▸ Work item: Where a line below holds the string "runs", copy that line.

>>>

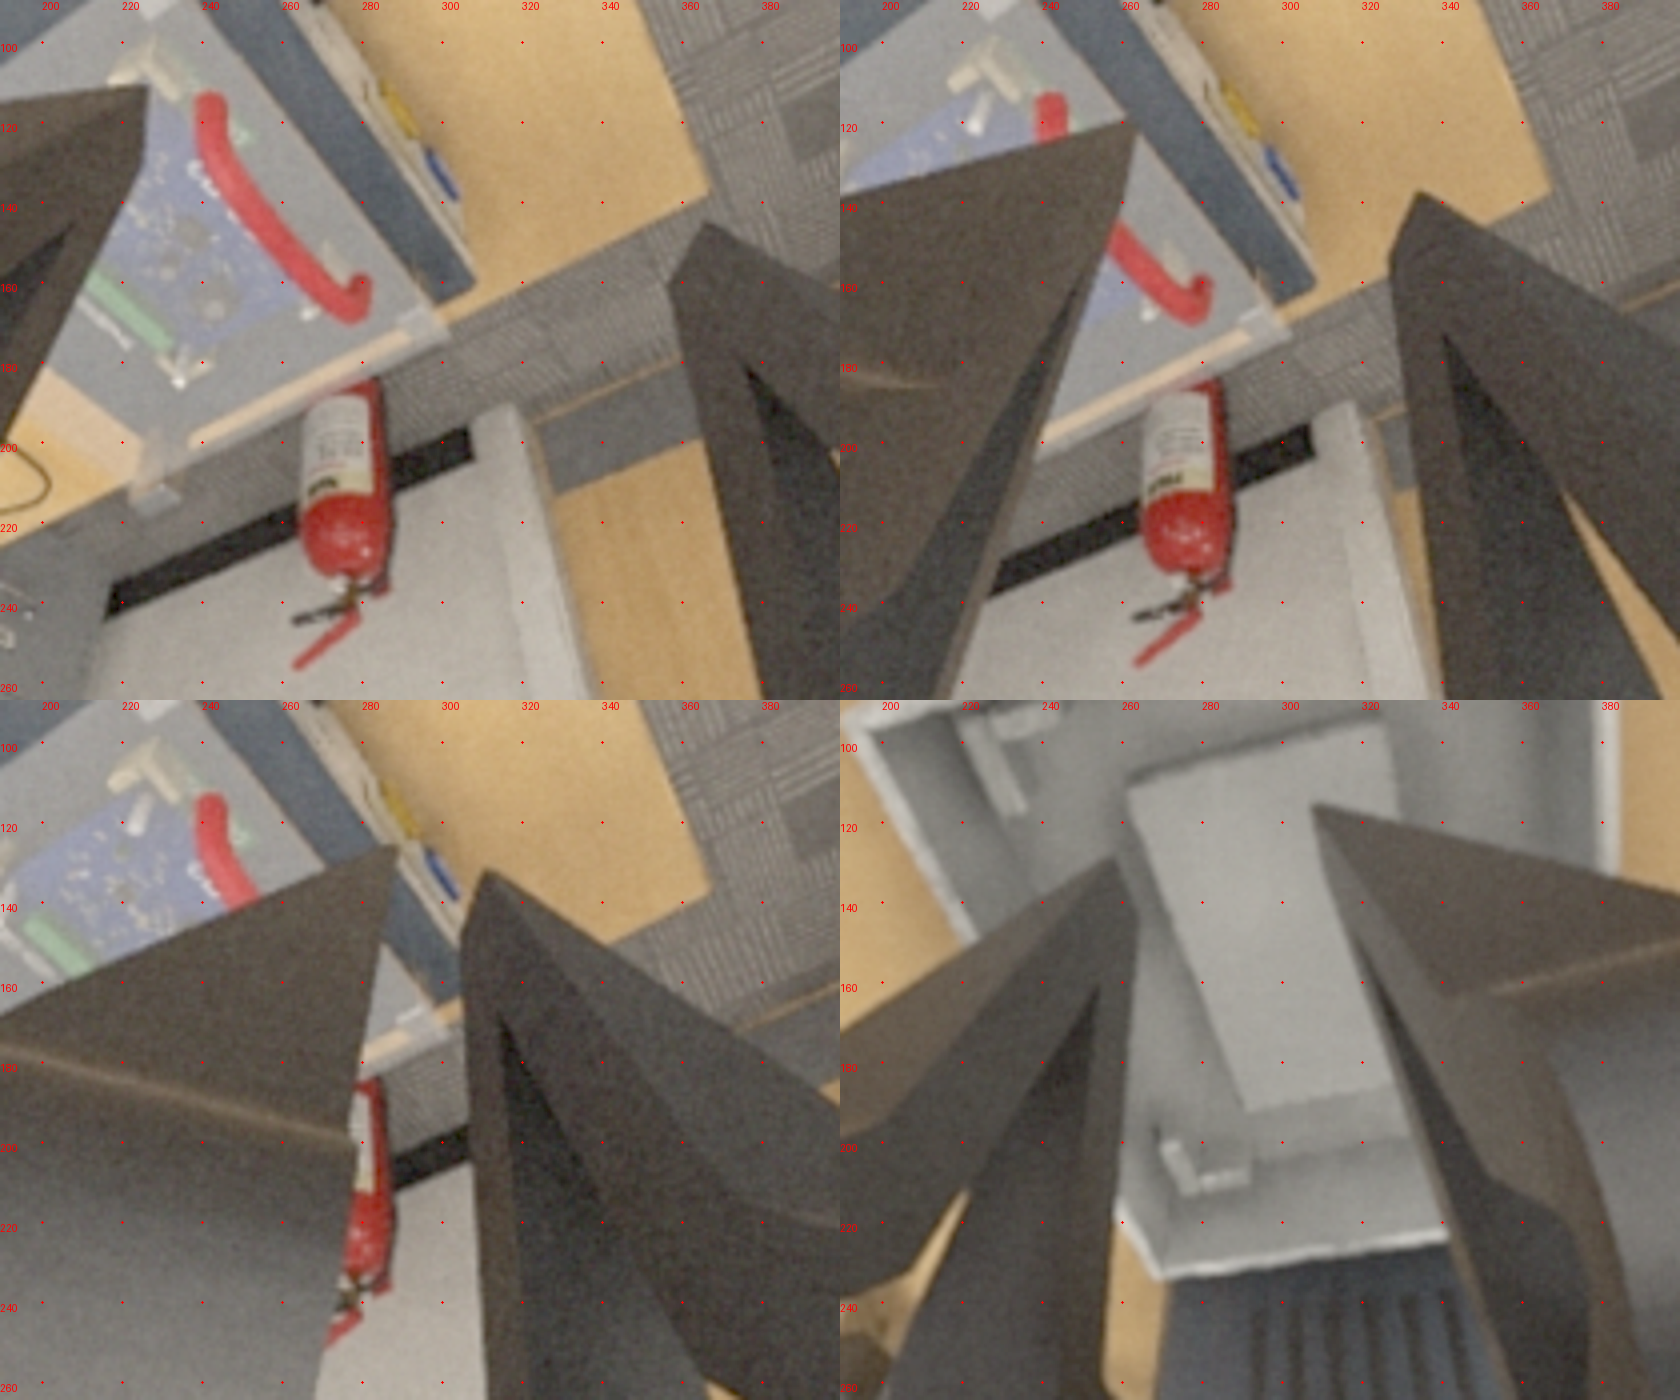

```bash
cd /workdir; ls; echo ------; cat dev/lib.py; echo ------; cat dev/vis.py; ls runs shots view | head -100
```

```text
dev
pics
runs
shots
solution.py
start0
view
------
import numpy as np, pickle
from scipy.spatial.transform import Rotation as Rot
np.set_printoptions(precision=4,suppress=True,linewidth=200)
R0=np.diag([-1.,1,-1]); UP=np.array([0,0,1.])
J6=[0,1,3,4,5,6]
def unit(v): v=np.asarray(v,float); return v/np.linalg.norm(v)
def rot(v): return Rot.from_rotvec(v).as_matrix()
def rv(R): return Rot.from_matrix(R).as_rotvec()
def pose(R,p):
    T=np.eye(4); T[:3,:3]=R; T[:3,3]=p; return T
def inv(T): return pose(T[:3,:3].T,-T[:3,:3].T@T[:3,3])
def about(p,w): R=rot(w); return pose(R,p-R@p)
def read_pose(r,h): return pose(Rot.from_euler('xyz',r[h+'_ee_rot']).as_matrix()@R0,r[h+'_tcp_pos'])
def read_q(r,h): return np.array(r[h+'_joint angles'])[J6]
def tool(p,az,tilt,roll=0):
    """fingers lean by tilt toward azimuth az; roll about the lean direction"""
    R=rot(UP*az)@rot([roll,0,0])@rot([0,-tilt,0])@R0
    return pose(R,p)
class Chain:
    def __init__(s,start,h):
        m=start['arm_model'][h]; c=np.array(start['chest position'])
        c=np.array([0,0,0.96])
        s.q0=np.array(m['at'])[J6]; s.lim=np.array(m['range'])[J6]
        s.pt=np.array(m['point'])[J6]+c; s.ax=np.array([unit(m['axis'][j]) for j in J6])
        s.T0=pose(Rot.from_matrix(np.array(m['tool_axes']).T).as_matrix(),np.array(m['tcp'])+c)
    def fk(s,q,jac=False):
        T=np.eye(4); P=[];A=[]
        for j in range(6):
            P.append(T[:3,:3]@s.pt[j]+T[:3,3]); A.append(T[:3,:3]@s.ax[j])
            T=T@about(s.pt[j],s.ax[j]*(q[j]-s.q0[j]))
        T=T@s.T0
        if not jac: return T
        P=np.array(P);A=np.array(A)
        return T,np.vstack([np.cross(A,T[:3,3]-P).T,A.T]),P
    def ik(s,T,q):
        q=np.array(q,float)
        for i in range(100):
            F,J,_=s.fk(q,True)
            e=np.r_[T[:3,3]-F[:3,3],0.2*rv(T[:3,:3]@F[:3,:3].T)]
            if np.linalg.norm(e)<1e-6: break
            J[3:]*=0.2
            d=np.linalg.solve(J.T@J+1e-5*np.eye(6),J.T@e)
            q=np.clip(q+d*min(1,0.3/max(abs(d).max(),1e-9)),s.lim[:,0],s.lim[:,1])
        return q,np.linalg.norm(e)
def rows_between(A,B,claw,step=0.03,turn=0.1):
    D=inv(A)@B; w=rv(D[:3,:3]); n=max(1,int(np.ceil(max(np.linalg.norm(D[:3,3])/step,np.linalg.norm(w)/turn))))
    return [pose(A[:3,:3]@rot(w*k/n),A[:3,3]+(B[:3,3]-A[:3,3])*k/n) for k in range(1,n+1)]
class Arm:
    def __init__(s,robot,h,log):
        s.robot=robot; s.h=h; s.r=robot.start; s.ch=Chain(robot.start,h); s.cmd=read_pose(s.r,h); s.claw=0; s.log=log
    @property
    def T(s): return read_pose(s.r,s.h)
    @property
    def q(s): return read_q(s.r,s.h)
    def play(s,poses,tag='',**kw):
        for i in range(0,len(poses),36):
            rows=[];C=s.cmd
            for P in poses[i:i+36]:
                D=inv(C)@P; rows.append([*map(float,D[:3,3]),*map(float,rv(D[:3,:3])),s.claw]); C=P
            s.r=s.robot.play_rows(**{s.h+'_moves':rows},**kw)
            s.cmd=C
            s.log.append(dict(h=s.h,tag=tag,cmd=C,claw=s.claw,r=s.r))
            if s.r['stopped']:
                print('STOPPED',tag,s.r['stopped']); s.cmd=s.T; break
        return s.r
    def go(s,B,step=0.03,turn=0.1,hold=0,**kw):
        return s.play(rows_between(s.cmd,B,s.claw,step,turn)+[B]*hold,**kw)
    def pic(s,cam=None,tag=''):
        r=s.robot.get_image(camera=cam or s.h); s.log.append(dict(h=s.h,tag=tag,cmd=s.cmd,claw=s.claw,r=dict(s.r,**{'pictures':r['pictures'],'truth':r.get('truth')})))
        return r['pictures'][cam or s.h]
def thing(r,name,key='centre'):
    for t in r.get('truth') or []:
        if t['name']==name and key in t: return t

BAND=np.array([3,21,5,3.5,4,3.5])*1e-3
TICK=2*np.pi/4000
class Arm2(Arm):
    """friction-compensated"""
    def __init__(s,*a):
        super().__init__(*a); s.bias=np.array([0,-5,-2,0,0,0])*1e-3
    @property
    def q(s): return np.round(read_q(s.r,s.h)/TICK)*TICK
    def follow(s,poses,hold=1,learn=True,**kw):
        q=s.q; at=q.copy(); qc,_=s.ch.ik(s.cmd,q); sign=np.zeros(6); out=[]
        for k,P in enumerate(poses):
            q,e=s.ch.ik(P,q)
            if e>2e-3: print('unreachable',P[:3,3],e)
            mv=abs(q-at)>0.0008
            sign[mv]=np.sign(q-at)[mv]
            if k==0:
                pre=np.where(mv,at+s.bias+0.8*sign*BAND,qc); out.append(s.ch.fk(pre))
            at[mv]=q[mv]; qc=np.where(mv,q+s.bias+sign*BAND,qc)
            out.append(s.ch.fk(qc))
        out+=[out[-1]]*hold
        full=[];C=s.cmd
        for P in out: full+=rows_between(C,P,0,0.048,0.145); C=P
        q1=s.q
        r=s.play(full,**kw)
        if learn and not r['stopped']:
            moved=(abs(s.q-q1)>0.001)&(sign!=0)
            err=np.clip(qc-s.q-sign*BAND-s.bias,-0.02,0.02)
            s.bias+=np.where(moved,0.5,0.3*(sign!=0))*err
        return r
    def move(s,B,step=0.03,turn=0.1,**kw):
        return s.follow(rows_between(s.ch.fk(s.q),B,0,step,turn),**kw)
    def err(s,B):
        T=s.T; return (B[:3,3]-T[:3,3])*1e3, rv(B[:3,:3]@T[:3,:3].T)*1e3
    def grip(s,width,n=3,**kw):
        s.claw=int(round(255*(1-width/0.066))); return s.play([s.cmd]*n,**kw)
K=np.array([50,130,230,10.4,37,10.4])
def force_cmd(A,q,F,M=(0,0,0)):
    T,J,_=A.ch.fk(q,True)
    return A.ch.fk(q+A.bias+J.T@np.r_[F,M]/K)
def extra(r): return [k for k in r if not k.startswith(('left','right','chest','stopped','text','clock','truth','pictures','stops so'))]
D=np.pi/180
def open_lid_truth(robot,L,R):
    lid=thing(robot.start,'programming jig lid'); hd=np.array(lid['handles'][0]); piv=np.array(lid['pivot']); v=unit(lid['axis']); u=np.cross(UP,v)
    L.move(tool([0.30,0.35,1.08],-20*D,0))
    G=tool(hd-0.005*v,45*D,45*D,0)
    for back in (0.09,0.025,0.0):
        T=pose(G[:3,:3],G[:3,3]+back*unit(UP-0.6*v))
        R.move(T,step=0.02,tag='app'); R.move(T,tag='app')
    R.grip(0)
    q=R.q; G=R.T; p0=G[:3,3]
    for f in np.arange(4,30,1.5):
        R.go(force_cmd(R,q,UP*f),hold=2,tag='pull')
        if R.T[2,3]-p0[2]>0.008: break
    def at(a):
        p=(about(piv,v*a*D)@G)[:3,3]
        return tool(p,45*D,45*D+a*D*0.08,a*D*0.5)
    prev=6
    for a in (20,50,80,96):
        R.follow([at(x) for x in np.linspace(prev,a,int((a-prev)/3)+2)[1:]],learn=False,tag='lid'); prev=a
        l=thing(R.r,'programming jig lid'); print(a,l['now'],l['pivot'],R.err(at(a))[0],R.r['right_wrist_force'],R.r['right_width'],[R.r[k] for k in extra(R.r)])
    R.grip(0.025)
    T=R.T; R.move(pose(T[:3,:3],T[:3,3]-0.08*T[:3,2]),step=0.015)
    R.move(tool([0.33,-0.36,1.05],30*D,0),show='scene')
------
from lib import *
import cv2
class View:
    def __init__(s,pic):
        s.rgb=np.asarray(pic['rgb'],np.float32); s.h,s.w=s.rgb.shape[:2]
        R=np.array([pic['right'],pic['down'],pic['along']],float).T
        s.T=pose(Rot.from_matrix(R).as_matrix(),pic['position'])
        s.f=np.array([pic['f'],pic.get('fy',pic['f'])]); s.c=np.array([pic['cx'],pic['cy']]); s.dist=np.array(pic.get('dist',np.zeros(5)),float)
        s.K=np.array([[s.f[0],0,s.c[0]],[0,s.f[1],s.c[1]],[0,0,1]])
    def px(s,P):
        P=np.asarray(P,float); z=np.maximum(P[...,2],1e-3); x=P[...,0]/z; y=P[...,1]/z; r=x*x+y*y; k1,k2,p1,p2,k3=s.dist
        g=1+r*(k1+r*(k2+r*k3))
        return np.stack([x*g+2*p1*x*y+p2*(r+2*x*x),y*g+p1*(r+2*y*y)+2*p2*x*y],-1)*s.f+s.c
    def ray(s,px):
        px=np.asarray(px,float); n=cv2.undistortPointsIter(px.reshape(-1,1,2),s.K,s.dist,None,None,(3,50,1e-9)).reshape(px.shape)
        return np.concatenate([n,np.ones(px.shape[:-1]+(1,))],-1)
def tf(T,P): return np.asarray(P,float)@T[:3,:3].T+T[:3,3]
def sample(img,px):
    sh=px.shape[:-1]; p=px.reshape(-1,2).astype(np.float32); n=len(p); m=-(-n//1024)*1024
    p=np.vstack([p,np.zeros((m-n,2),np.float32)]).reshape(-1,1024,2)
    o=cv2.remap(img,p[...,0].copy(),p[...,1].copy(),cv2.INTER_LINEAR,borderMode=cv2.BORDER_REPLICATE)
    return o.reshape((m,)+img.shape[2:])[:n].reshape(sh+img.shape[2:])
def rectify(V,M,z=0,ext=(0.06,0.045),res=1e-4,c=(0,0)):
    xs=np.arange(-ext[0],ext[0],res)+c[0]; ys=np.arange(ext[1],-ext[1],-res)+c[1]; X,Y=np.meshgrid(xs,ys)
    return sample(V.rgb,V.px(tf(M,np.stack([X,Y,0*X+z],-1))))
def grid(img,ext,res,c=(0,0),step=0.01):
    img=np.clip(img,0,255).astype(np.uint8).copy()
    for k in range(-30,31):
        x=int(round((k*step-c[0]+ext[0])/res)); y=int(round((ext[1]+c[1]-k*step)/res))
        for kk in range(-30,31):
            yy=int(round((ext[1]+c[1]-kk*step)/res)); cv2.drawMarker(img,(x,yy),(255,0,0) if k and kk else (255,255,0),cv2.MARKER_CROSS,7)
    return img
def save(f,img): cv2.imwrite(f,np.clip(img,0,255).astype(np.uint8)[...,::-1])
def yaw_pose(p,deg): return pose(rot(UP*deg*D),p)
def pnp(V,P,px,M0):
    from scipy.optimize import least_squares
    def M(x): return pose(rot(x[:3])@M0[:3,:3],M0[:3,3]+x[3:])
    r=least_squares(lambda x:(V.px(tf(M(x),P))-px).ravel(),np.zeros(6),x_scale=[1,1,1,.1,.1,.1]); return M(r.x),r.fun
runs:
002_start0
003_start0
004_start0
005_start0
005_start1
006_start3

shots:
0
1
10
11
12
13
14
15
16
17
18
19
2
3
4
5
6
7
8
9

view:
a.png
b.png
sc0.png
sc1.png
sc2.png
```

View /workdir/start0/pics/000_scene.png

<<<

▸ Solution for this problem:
cd /workdir; ls; echo ------; cat dev/lib.py; echo ------; cat dev/vis.py; ls runs shots view | head -100
runs
runs:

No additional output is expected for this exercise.